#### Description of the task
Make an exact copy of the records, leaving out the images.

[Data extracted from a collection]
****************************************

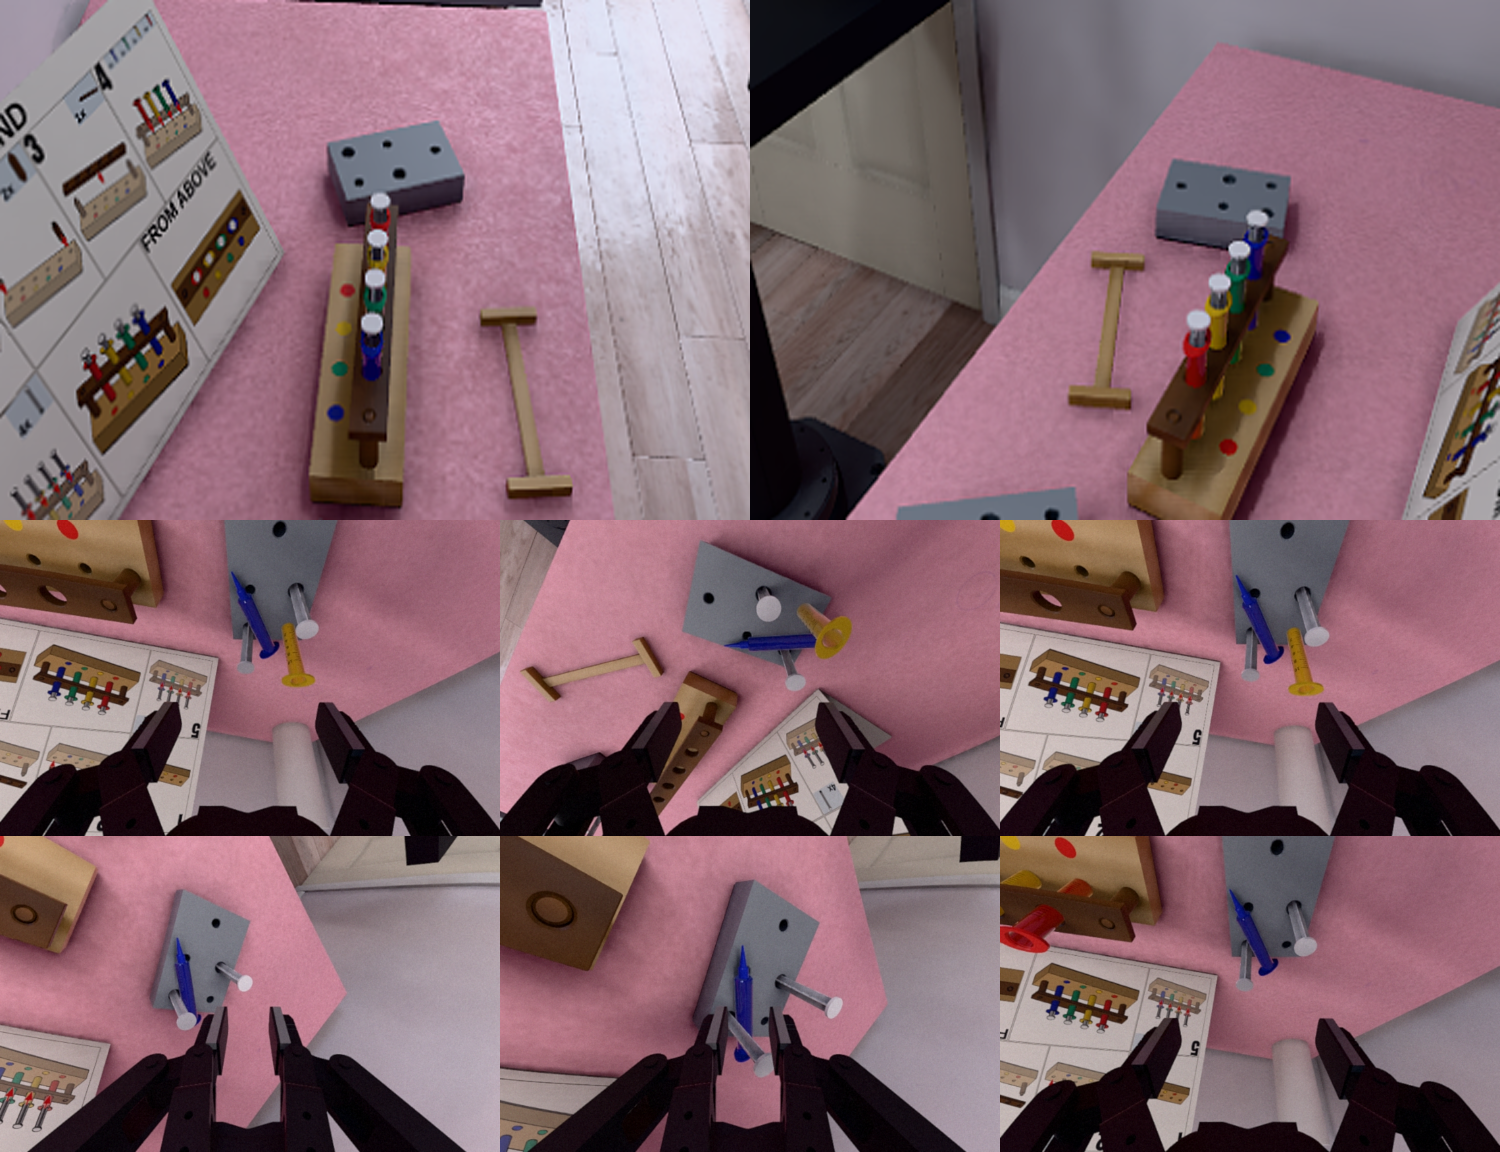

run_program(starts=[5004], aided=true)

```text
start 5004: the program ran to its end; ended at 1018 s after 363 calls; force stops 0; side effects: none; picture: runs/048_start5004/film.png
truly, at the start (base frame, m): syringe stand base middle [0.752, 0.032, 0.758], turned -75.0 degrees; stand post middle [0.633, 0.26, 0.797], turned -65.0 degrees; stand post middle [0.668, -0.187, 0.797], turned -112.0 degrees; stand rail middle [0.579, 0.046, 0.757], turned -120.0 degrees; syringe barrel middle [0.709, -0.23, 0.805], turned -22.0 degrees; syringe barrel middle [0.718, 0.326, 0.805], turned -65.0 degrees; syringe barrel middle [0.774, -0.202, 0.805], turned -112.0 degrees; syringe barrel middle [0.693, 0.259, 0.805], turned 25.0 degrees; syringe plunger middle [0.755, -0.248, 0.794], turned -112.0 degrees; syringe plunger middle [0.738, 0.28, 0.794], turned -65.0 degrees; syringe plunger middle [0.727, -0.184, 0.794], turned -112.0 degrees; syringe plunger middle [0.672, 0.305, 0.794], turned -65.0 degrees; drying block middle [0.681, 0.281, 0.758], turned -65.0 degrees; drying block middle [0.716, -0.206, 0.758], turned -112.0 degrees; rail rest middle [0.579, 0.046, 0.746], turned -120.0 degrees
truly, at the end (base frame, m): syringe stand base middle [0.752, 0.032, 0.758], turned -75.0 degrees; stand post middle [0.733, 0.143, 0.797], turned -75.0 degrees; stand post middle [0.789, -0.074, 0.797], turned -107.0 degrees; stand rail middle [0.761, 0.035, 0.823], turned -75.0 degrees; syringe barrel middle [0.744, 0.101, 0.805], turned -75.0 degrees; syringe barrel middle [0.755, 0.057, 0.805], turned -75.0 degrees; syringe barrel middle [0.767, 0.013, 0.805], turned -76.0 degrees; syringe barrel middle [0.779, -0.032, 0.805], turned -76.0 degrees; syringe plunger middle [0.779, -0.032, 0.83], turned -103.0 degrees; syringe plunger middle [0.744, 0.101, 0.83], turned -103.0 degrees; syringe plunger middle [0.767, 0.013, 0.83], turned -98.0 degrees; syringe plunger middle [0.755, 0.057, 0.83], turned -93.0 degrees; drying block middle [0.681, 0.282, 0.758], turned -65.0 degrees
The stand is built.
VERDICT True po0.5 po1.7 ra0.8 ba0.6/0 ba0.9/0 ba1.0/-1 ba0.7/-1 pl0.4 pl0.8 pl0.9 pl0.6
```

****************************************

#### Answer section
run_program(starts=[5004], aided=true)

```text
start 5004: the program ran to its end; ended at 1018 s after 363 calls; force stops 0; side effects: none; picture: runs/048_start5004/film.png
truly, at the start (base frame, m): syringe stand base middle [0.752, 0.032, 0.758], turned -75.0 degrees; stand post middle [0.633, 0.26, 0.797], turned -65.0 degrees; stand post middle [0.668, -0.187, 0.797], turned -112.0 degrees; stand rail middle [0.579, 0.046, 0.757], turned -120.0 degrees; syringe barrel middle [0.709, -0.23, 0.805], turned -22.0 degrees; syringe barrel middle [0.718, 0.326, 0.805], turned -65.0 degrees; syringe barrel middle [0.774, -0.202, 0.805], turned -112.0 degrees; syringe barrel middle [0.693, 0.259, 0.805], turned 25.0 degrees; syringe plunger middle [0.755, -0.248, 0.794], turned -112.0 degrees; syringe plunger middle [0.738, 0.28, 0.794], turned -65.0 degrees; syringe plunger middle [0.727, -0.184, 0.794], turned -112.0 degrees; syringe plunger middle [0.672, 0.305, 0.794], turned -65.0 degrees; drying block middle [0.681, 0.281, 0.758], turned -65.0 degrees; drying block middle [0.716, -0.206, 0.758], turned -112.0 degrees; rail rest middle [0.579, 0.046, 0.746], turned -120.0 degrees
truly, at the end (base frame, m): syringe stand base middle [0.752, 0.032, 0.758], turned -75.0 degrees; stand post middle [0.733, 0.143, 0.797], turned -75.0 degrees; stand post middle [0.789, -0.074, 0.797], turned -107.0 degrees; stand rail middle [0.761, 0.035, 0.823], turned -75.0 degrees; syringe barrel middle [0.744, 0.101, 0.805], turned -75.0 degrees; syringe barrel middle [0.755, 0.057, 0.805], turned -75.0 degrees; syringe barrel middle [0.767, 0.013, 0.805], turned -76.0 degrees; syringe barrel middle [0.779, -0.032, 0.805], turned -76.0 degrees; syringe plunger middle [0.779, -0.032, 0.83], turned -103.0 degrees; syringe plunger middle [0.744, 0.101, 0.83], turned -103.0 degrees; syringe plunger middle [0.767, 0.013, 0.83], turned -98.0 degrees; syringe plunger middle [0.755, 0.057, 0.83], turned -93.0 degrees; drying block middle [0.681, 0.282, 0.758], turned -65.0 degrees
The stand is built.
VERDICT True po0.5 po1.7 ra0.8 ba0.6/0 ba0.9/0 ba1.0/-1 ba0.7/-1 pl0.4 pl0.8 pl0.9 pl0.6
```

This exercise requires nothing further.